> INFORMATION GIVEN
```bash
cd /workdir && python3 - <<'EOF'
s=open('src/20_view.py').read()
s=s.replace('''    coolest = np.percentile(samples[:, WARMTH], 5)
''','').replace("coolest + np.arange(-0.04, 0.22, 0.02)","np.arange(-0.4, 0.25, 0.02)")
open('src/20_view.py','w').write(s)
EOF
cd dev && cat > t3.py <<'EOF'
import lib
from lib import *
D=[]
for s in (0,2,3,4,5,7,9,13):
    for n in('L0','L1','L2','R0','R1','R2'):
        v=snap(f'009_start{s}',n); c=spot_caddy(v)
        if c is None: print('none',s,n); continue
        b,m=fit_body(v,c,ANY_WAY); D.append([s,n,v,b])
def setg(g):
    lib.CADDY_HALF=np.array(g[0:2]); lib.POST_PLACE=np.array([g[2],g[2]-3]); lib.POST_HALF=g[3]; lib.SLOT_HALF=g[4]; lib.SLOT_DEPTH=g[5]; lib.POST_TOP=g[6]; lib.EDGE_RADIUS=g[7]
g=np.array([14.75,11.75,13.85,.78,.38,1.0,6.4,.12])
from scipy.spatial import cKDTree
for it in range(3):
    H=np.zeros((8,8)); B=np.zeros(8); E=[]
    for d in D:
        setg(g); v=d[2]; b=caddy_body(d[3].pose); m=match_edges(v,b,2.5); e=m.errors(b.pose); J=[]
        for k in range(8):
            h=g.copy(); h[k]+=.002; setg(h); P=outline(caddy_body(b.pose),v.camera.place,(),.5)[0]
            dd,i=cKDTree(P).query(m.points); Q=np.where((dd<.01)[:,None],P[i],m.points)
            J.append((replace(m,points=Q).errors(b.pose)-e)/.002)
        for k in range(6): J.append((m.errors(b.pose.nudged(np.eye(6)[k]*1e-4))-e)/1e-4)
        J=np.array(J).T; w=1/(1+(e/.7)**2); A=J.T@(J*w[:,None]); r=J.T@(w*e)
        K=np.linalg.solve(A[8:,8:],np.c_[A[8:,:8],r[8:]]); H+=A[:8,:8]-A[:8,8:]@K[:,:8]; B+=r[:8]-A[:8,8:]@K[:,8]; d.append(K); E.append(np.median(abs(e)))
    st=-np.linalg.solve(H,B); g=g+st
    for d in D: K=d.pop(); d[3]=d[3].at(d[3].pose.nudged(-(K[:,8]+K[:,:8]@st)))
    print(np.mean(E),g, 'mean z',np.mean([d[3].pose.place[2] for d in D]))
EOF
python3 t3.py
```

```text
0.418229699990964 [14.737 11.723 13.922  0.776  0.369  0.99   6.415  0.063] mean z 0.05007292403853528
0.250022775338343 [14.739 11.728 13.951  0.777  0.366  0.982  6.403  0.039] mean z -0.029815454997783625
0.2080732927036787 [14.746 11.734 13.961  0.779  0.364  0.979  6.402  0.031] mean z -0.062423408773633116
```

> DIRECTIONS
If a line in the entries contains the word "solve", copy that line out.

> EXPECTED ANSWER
        K=np.linalg.solve(A[8:,8:],np.c_[A[8:,:8],r[8:]]); H+=A[:8,:8]-A[:8,8:]@K[:,:8]; B+=r[:8]-A[:8,8:]@K[:,8]; d.append(K); E.append(np.median(abs(e)))
    st=-np.linalg.solve(H,B); g=g+st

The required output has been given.